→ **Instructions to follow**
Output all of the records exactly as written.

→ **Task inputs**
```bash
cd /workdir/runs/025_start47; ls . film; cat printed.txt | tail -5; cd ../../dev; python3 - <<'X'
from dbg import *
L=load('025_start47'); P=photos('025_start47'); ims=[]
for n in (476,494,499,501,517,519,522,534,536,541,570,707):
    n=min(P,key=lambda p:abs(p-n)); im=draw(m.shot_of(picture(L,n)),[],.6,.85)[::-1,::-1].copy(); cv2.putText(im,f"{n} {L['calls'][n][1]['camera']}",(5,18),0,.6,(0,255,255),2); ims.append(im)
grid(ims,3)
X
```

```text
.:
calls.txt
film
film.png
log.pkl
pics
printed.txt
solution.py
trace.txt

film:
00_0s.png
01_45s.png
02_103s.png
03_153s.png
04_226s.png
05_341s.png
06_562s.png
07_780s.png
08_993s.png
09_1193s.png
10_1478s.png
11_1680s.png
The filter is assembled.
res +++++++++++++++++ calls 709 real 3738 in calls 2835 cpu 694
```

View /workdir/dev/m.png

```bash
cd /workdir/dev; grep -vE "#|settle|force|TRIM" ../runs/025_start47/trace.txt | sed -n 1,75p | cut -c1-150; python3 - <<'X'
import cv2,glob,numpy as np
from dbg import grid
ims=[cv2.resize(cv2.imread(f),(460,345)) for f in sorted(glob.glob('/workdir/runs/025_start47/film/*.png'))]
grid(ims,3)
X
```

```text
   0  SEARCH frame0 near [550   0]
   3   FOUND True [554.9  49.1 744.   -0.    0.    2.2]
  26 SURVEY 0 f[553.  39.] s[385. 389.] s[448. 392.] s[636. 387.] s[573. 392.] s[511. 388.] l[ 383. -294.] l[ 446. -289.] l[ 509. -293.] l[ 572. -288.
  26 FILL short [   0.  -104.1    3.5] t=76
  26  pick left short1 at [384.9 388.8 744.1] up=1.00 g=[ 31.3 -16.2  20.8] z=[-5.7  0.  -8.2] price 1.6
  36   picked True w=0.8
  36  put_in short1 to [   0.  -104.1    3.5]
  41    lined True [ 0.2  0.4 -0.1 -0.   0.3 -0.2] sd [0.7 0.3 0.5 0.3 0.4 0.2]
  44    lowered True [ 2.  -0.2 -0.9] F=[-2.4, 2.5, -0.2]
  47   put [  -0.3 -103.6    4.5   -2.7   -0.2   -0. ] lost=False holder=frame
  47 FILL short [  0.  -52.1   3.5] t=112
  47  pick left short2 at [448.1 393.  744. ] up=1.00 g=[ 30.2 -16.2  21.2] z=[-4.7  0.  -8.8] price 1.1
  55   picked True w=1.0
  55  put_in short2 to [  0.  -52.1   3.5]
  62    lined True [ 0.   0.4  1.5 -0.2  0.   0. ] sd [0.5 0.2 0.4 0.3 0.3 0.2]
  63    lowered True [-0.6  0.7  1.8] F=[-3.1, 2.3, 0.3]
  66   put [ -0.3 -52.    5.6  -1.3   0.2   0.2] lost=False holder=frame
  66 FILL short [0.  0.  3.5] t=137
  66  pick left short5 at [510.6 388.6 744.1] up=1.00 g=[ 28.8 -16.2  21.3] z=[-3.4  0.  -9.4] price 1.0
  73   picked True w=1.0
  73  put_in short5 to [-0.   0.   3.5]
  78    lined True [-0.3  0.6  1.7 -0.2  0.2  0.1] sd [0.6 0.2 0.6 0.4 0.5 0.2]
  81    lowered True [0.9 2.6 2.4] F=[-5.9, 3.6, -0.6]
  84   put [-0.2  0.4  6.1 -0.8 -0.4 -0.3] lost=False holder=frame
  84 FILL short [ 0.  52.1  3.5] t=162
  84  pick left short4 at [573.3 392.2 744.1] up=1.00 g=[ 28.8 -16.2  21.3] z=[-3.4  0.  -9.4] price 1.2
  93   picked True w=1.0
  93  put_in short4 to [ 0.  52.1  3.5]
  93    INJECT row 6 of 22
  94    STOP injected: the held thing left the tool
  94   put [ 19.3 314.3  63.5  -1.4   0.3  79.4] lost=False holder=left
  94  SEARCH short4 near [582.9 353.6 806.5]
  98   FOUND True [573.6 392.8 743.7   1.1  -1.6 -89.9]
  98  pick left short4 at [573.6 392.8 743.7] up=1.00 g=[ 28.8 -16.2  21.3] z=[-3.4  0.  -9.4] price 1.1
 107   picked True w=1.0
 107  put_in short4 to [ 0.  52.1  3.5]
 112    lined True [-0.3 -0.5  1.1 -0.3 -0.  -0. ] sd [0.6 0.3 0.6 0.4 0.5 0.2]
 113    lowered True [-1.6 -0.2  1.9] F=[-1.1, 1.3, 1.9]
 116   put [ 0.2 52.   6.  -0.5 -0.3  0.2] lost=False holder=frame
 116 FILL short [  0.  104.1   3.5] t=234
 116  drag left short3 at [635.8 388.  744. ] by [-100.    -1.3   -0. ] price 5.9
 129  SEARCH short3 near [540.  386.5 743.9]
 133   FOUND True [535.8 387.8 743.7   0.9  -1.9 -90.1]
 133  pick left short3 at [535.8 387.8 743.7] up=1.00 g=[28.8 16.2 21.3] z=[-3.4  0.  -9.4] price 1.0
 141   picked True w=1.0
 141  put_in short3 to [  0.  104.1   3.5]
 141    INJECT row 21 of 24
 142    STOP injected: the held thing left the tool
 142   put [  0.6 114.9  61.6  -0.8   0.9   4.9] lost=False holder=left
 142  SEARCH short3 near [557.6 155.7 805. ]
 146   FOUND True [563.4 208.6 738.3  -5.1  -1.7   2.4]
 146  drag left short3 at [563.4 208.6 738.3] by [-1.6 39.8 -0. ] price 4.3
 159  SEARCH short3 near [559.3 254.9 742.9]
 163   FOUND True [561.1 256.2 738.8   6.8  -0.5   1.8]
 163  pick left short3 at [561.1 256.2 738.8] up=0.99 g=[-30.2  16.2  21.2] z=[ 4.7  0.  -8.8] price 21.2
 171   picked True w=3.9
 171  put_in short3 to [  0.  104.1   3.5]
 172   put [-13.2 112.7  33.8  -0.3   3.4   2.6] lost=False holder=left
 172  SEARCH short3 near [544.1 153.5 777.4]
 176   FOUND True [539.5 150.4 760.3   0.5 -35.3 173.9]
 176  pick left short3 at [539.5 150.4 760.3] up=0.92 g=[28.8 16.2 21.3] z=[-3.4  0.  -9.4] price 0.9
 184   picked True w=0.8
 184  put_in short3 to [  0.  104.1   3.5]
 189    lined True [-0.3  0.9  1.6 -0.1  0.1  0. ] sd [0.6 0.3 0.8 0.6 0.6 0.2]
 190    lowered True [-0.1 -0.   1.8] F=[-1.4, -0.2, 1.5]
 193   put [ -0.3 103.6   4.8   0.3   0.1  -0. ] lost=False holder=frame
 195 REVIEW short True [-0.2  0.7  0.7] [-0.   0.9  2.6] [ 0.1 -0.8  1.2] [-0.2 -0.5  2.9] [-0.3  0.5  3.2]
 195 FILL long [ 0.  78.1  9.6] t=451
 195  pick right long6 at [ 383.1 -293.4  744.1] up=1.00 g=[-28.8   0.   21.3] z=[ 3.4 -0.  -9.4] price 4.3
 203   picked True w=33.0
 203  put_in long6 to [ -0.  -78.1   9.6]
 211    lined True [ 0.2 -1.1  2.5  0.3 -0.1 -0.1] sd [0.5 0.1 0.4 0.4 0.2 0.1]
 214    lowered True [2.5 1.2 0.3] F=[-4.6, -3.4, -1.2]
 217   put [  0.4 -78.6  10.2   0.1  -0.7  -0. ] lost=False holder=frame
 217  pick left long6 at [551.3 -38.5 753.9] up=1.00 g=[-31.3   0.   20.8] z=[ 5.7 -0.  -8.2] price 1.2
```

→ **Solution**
```bash
cd /workdir/runs/025_start47; ls . film; cat printed.txt | tail -5; cd ../../dev; python3 - <<'X'
from dbg import *
L=load('025_start47'); P=photos('025_start47'); ims=[]
for n in (476,494,499,501,517,519,522,534,536,541,570,707):
    n=min(P,key=lambda p:abs(p-n)); im=draw(m.shot_of(picture(L,n)),[],.6,.85)[::-1,::-1].copy(); cv2.putText(im,f"{n} {L['calls'][n][1]['camera']}",(5,18),0,.6,(0,255,255),2); ims.append(im)
grid(ims,3)
X
```

```text
.:
calls.txt
film
film.png
log.pkl
pics
printed.txt
solution.py
trace.txt

film:
00_0s.png
01_45s.png
02_103s.png
03_153s.png
04_226s.png
05_341s.png
06_562s.png
07_780s.png
08_993s.png
09_1193s.png
10_1478s.png
11_1680s.png
The filter is assembled.
res +++++++++++++++++ calls 709 real 3738 in calls 2835 cpu 694
```

View /workdir/dev/m.png

```bash
cd /workdir/dev; grep -vE "#|settle|force|TRIM" ../runs/025_start47/trace.txt | sed -n 1,75p | cut -c1-150; python3 - <<'X'
import cv2,glob,numpy as np
from dbg import grid
ims=[cv2.resize(cv2.imread(f),(460,345)) for f in sorted(glob.glob('/workdir/runs/025_start47/film/*.png'))]
grid(ims,3)
X
```

```text
   0  SEARCH frame0 near [550   0]
   3   FOUND True [554.9  49.1 744.   -0.    0.    2.2]
  26 SURVEY 0 f[553.  39.] s[385. 389.] s[448. 392.] s[636. 387.] s[573. 392.] s[511. 388.] l[ 383. -294.] l[ 446. -289.] l[ 509. -293.] l[ 572. -288.
  26 FILL short [   0.  -104.1    3.5] t=76
  26  pick left short1 at [384.9 388.8 744.1] up=1.00 g=[ 31.3 -16.2  20.8] z=[-5.7  0.  -8.2] price 1.6
  36   picked True w=0.8
  36  put_in short1 to [   0.  -104.1    3.5]
  41    lined True [ 0.2  0.4 -0.1 -0.   0.3 -0.2] sd [0.7 0.3 0.5 0.3 0.4 0.2]
  44    lowered True [ 2.  -0.2 -0.9] F=[-2.4, 2.5, -0.2]
  47   put [  -0.3 -103.6    4.5   -2.7   -0.2   -0. ] lost=False holder=frame
  47 FILL short [  0.  -52.1   3.5] t=112
  47  pick left short2 at [448.1 393.  744. ] up=1.00 g=[ 30.2 -16.2  21.2] z=[-4.7  0.  -8.8] price 1.1
  55   picked True w=1.0
  55  put_in short2 to [  0.  -52.1   3.5]
  62    lined True [ 0.   0.4  1.5 -0.2  0.   0. ] sd [0.5 0.2 0.4 0.3 0.3 0.2]
  63    lowered True [-0.6  0.7  1.8] F=[-3.1, 2.3, 0.3]
  66   put [ -0.3 -52.    5.6  -1.3   0.2   0.2] lost=False holder=frame
  66 FILL short [0.  0.  3.5] t=137
  66  pick left short5 at [510.6 388.6 744.1] up=1.00 g=[ 28.8 -16.2  21.3] z=[-3.4  0.  -9.4] price 1.0
  73   picked True w=1.0
  73  put_in short5 to [-0.   0.   3.5]
  78    lined True [-0.3  0.6  1.7 -0.2  0.2  0.1] sd [0.6 0.2 0.6 0.4 0.5 0.2]
  81    lowered True [0.9 2.6 2.4] F=[-5.9, 3.6, -0.6]
  84   put [-0.2  0.4  6.1 -0.8 -0.4 -0.3] lost=False holder=frame
  84 FILL short [ 0.  52.1  3.5] t=162
  84  pick left short4 at [573.3 392.2 744.1] up=1.00 g=[ 28.8 -16.2  21.3] z=[-3.4  0.  -9.4] price 1.2
  93   picked True w=1.0
  93  put_in short4 to [ 0.  52.1  3.5]
  93    INJECT row 6 of 22
  94    STOP injected: the held thing left the tool
  94   put [ 19.3 314.3  63.5  -1.4   0.3  79.4] lost=False holder=left
  94  SEARCH short4 near [582.9 353.6 806.5]
  98   FOUND True [573.6 392.8 743.7   1.1  -1.6 -89.9]
  98  pick left short4 at [573.6 392.8 743.7] up=1.00 g=[ 28.8 -16.2  21.3] z=[-3.4  0.  -9.4] price 1.1
 107   picked True w=1.0
 107  put_in short4 to [ 0.  52.1  3.5]
 112    lined True [-0.3 -0.5  1.1 -0.3 -0.  -0. ] sd [0.6 0.3 0.6 0.4 0.5 0.2]
 113    lowered True [-1.6 -0.2  1.9] F=[-1.1, 1.3, 1.9]
 116   put [ 0.2 52.   6.  -0.5 -0.3  0.2] lost=False holder=frame
 116 FILL short [  0.  104.1   3.5] t=234
 116  drag left short3 at [635.8 388.  744. ] by [-100.    -1.3   -0. ] price 5.9
 129  SEARCH short3 near [540.  386.5 743.9]
 133   FOUND True [535.8 387.8 743.7   0.9  -1.9 -90.1]
 133  pick left short3 at [535.8 387.8 743.7] up=1.00 g=[28.8 16.2 21.3] z=[-3.4  0.  -9.4] price 1.0
 141   picked True w=1.0
 141  put_in short3 to [  0.  104.1   3.5]
 141    INJECT row 21 of 24
 142    STOP injected: the held thing left the tool
 142   put [  0.6 114.9  61.6  -0.8   0.9   4.9] lost=False holder=left
 142  SEARCH short3 near [557.6 155.7 805. ]
 146   FOUND True [563.4 208.6 738.3  -5.1  -1.7   2.4]
 146  drag left short3 at [563.4 208.6 738.3] by [-1.6 39.8 -0. ] price 4.3
 159  SEARCH short3 near [559.3 254.9 742.9]
 163   FOUND True [561.1 256.2 738.8   6.8  -0.5   1.8]
 163  pick left short3 at [561.1 256.2 738.8] up=0.99 g=[-30.2  16.2  21.2] z=[ 4.7  0.  -8.8] price 21.2
 171   picked True w=3.9
 171  put_in short3 to [  0.  104.1   3.5]
 172   put [-13.2 112.7  33.8  -0.3   3.4   2.6] lost=False holder=left
 172  SEARCH short3 near [544.1 153.5 777.4]
 176   FOUND True [539.5 150.4 760.3   0.5 -35.3 173.9]
 176  pick left short3 at [539.5 150.4 760.3] up=0.92 g=[28.8 16.2 21.3] z=[-3.4  0.  -9.4] price 0.9
 184   picked True w=0.8
 184  put_in short3 to [  0.  104.1   3.5]
 189    lined True [-0.3  0.9  1.6 -0.1  0.1  0. ] sd [0.6 0.3 0.8 0.6 0.6 0.2]
 190    lowered True [-0.1 -0.   1.8] F=[-1.4, -0.2, 1.5]
 193   put [ -0.3 103.6   4.8   0.3   0.1  -0. ] lost=False holder=frame
 195 REVIEW short True [-0.2  0.7  0.7] [-0.   0.9  2.6] [ 0.1 -0.8  1.2] [-0.2 -0.5  2.9] [-0.3  0.5  3.2]
 195 FILL long [ 0.  78.1  9.6] t=451
 195  pick right long6 at [ 383.1 -293.4  744.1] up=1.00 g=[-28.8   0.   21.3] z=[ 3.4 -0.  -9.4] price 4.3
 203   picked True w=33.0
 203  put_in long6 to [ -0.  -78.1   9.6]
 211    lined True [ 0.2 -1.1  2.5  0.3 -0.1 -0.1] sd [0.5 0.1 0.4 0.4 0.2 0.1]
 214    lowered True [2.5 1.2 0.3] F=[-4.6, -3.4, -1.2]
 217   put [  0.4 -78.6  10.2   0.1  -0.7  -0. ] lost=False holder=frame
 217  pick left long6 at [551.3 -38.5 753.9] up=1.00 g=[-31.3   0.   20.8] z=[ 5.7 -0.  -8.2] price 1.2
```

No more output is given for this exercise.